The NDP's call for an HST exemption is a good start, but it doesn't go far enough, said Progressive Conservative Leader Tim Hudak.

The Opposition leader said he'd look at the underlying problems that are driving up hydro rates, such as the government's decision to install smart meters in people's homes and force them into more expensive time-of-use pricing for electricity -- often at rates nearly double what they were paying 24 hours a day until recently.

"I think it's a good day in Ontario when even the NDP has joined the PC cause for lower taxes for families in the next campaign," he said. "It's just too bad that Dalton McGuinty doesn't get it."

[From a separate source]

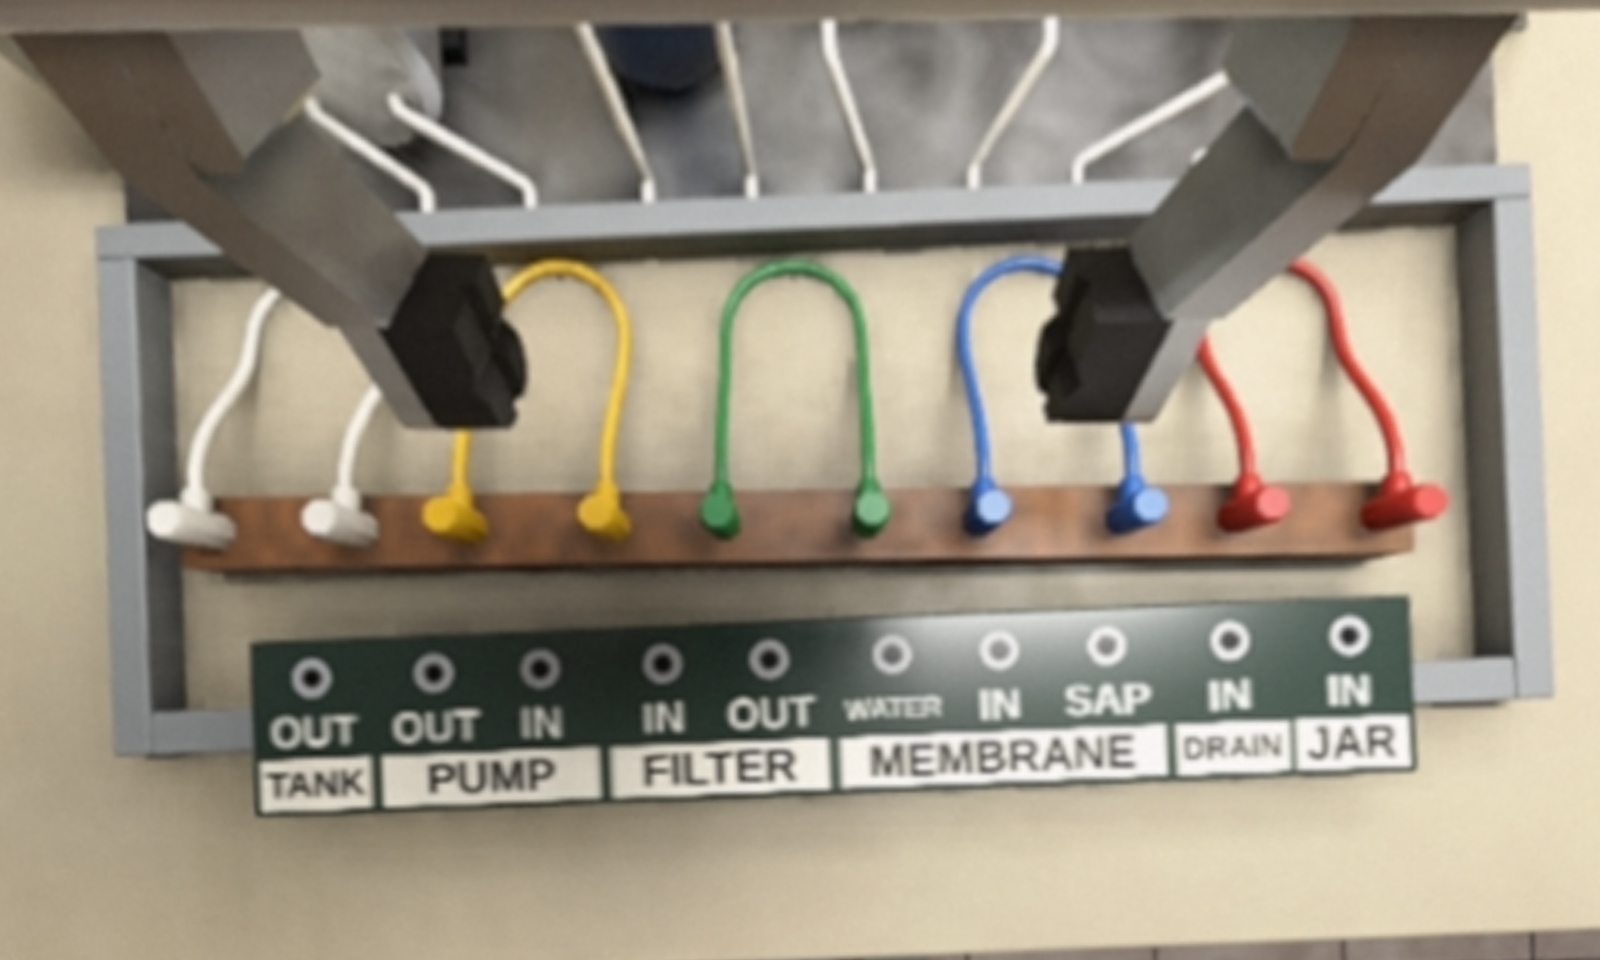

Both opposition parties have been hammering the Liberals over soaring hydro bills -- a hot-button issue they believe will continue to plague the government ahead of next year's provincial election.

The Ontario New Democrats seem to be taking a page from the playbook of their successful Nova Scotia cousins, who promised to eliminate the provincial portion of the HST on home electrical bills during the 2009 election campaign.

The party, led by Darrell Dexter, won the race and formed the first NDP government in Atlantic Canada.

Horwath, whose party governed Ontario for a tumultuous five years in the early 1990s, said she'll include the promise in her election platform if the Liberals heed her calls to take the HST off hydro bills.